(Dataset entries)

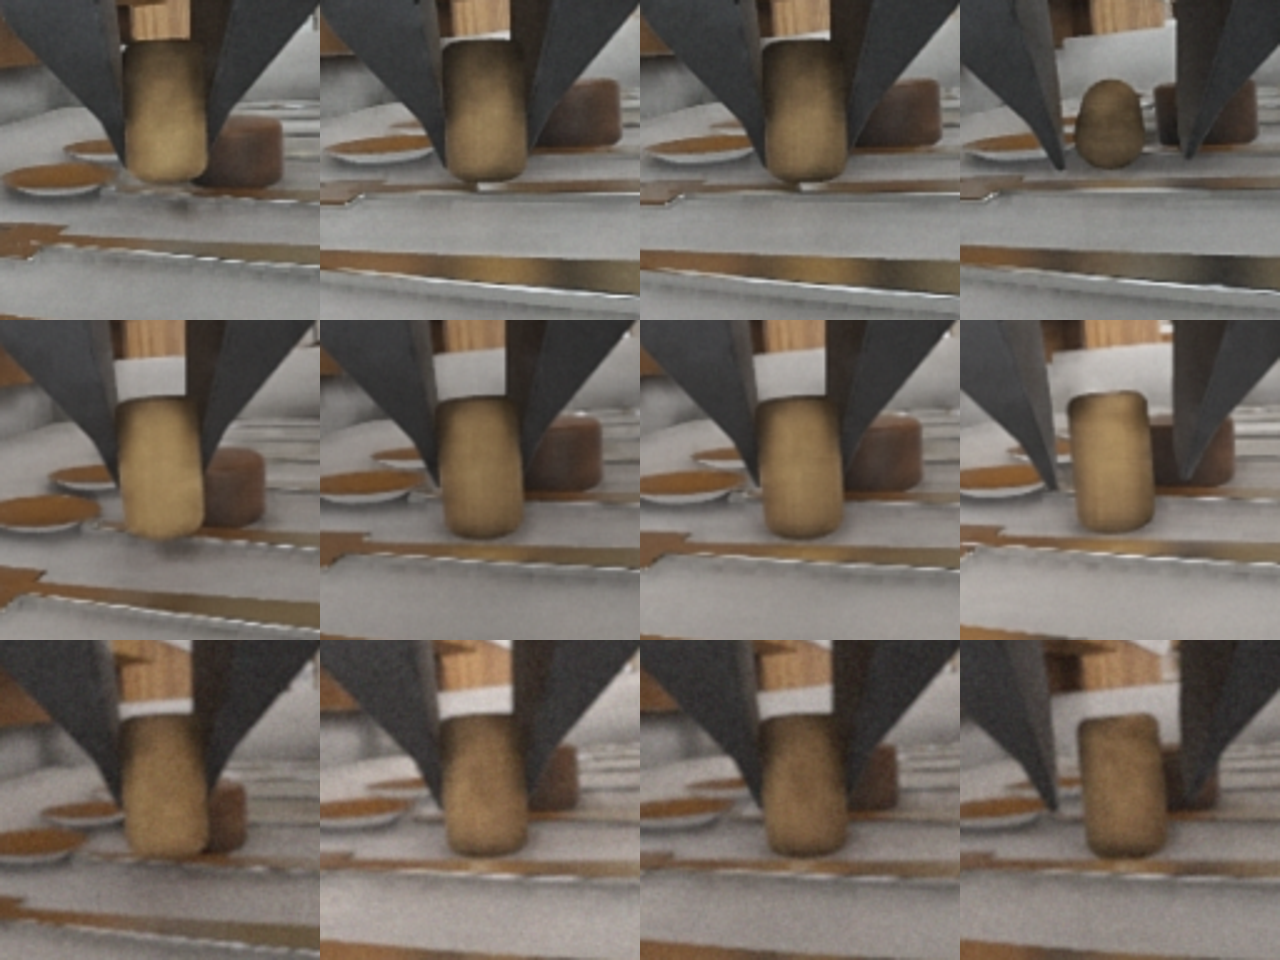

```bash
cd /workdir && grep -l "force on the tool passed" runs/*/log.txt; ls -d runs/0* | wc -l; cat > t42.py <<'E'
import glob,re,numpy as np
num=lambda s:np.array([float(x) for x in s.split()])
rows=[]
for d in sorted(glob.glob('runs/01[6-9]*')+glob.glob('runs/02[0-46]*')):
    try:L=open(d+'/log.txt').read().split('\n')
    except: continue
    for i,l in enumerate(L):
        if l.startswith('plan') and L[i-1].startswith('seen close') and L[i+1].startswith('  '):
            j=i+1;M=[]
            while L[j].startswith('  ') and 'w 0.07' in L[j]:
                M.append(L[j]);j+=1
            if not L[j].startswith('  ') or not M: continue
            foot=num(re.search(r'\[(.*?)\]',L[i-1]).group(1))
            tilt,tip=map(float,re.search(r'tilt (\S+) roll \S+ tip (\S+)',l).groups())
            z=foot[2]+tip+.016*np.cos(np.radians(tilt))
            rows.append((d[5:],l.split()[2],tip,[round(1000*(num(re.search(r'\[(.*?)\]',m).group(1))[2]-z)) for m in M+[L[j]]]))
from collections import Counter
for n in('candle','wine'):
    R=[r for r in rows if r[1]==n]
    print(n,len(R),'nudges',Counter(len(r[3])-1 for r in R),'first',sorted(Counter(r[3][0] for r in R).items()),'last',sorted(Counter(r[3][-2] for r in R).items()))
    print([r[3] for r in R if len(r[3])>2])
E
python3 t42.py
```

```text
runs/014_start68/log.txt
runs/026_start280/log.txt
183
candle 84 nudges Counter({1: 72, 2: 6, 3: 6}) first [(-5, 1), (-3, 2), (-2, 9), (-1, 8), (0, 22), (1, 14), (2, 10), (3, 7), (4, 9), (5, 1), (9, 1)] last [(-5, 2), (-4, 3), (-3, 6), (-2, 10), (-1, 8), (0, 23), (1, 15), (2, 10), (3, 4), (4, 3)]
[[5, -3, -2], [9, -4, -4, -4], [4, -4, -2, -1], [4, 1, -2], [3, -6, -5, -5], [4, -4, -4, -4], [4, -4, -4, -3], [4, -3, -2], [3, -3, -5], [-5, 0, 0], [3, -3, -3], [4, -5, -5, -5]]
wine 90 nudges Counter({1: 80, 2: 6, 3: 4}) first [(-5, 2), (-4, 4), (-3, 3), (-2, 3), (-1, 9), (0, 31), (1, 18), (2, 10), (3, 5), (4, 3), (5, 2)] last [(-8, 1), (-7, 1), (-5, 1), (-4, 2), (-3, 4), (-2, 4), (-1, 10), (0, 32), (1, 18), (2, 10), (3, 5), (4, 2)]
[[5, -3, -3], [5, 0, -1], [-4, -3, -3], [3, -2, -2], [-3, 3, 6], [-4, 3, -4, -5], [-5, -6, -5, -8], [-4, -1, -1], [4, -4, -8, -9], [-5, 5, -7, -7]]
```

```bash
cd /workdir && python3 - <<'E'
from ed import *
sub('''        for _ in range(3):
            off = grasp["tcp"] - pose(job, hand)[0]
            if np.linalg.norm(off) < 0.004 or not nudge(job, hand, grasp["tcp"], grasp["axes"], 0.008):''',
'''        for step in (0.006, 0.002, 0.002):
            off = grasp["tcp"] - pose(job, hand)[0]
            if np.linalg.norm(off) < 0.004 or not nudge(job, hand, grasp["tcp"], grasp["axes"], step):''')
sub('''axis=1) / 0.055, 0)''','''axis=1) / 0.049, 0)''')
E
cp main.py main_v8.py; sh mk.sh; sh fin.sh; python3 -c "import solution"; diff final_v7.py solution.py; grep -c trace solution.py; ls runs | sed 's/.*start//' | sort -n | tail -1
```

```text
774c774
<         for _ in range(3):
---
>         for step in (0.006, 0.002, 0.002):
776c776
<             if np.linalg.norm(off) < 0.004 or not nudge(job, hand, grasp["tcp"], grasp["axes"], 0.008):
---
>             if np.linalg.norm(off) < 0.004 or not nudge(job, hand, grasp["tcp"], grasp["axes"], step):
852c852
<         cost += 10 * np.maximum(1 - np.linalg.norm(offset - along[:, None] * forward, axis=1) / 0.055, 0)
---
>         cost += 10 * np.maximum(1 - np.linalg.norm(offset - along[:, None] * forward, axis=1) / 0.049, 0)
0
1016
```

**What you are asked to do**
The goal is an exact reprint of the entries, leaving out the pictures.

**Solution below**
```bash
cd /workdir && grep -l "force on the tool passed" runs/*/log.txt; ls -d runs/0* | wc -l; cat > t42.py <<'E'
import glob,re,numpy as np
num=lambda s:np.array([float(x) for x in s.split()])
rows=[]
for d in sorted(glob.glob('runs/01[6-9]*')+glob.glob('runs/02[0-46]*')):
    try:L=open(d+'/log.txt').read().split('\n')
    except: continue
    for i,l in enumerate(L):
        if l.startswith('plan') and L[i-1].startswith('seen close') and L[i+1].startswith('  '):
            j=i+1;M=[]
            while L[j].startswith('  ') and 'w 0.07' in L[j]:
                M.append(L[j]);j+=1
            if not L[j].startswith('  ') or not M: continue
            foot=num(re.search(r'\[(.*?)\]',L[i-1]).group(1))
            tilt,tip=map(float,re.search(r'tilt (\S+) roll \S+ tip (\S+)',l).groups())
            z=foot[2]+tip+.016*np.cos(np.radians(tilt))
            rows.append((d[5:],l.split()[2],tip,[round(1000*(num(re.search(r'\[(.*?)\]',m).group(1))[2]-z)) for m in M+[L[j]]]))
from collections import Counter
for n in('candle','wine'):
    R=[r for r in rows if r[1]==n]
    print(n,len(R),'nudges',Counter(len(r[3])-1 for r in R),'first',sorted(Counter(r[3][0] for r in R).items()),'last',sorted(Counter(r[3][-2] for r in R).items()))
    print([r[3] for r in R if len(r[3])>2])
E
python3 t42.py
```

```text
runs/014_start68/log.txt
runs/026_start280/log.txt
183
candle 84 nudges Counter({1: 72, 2: 6, 3: 6}) first [(-5, 1), (-3, 2), (-2, 9), (-1, 8), (0, 22), (1, 14), (2, 10), (3, 7), (4, 9), (5, 1), (9, 1)] last [(-5, 2), (-4, 3), (-3, 6), (-2, 10), (-1, 8), (0, 23), (1, 15), (2, 10), (3, 4), (4, 3)]
[[5, -3, -2], [9, -4, -4, -4], [4, -4, -2, -1], [4, 1, -2], [3, -6, -5, -5], [4, -4, -4, -4], [4, -4, -4, -3], [4, -3, -2], [3, -3, -5], [-5, 0, 0], [3, -3, -3], [4, -5, -5, -5]]
wine 90 nudges Counter({1: 80, 2: 6, 3: 4}) first [(-5, 2), (-4, 4), (-3, 3), (-2, 3), (-1, 9), (0, 31), (1, 18), (2, 10), (3, 5), (4, 3), (5, 2)] last [(-8, 1), (-7, 1), (-5, 1), (-4, 2), (-3, 4), (-2, 4), (-1, 10), (0, 32), (1, 18), (2, 10), (3, 5), (4, 2)]
[[5, -3, -3], [5, 0, -1], [-4, -3, -3], [3, -2, -2], [-3, 3, 6], [-4, 3, -4, -5], [-5, -6, -5, -8], [-4, -1, -1], [4, -4, -8, -9], [-5, 5, -7, -7]]
```

```bash
cd /workdir && python3 - <<'E'
from ed import *
sub('''        for _ in range(3):
            off = grasp["tcp"] - pose(job, hand)[0]
            if np.linalg.norm(off) < 0.004 or not nudge(job, hand, grasp["tcp"], grasp["axes"], 0.008):''',
'''        for step in (0.006, 0.002, 0.002):
            off = grasp["tcp"] - pose(job, hand)[0]
            if np.linalg.norm(off) < 0.004 or not nudge(job, hand, grasp["tcp"], grasp["axes"], step):''')
sub('''axis=1) / 0.055, 0)''','''axis=1) / 0.049, 0)''')
E
cp main.py main_v8.py; sh mk.sh; sh fin.sh; python3 -c "import solution"; diff final_v7.py solution.py; grep -c trace solution.py; ls runs | sed 's/.*start//' | sort -n | tail -1
```

```text
774c774
<         for _ in range(3):
---
>         for step in (0.006, 0.002, 0.002):
776c776
<             if np.linalg.norm(off) < 0.004 or not nudge(job, hand, grasp["tcp"], grasp["axes"], 0.008):
---
>             if np.linalg.norm(off) < 0.004 or not nudge(job, hand, grasp["tcp"], grasp["axes"], step):
852c852
<         cost += 10 * np.maximum(1 - np.linalg.norm(offset - along[:, None] * forward, axis=1) / 0.055, 0)
---
>         cost += 10 * np.maximum(1 - np.linalg.norm(offset - along[:, None] * forward, axis=1) / 0.049, 0)
0
1016
```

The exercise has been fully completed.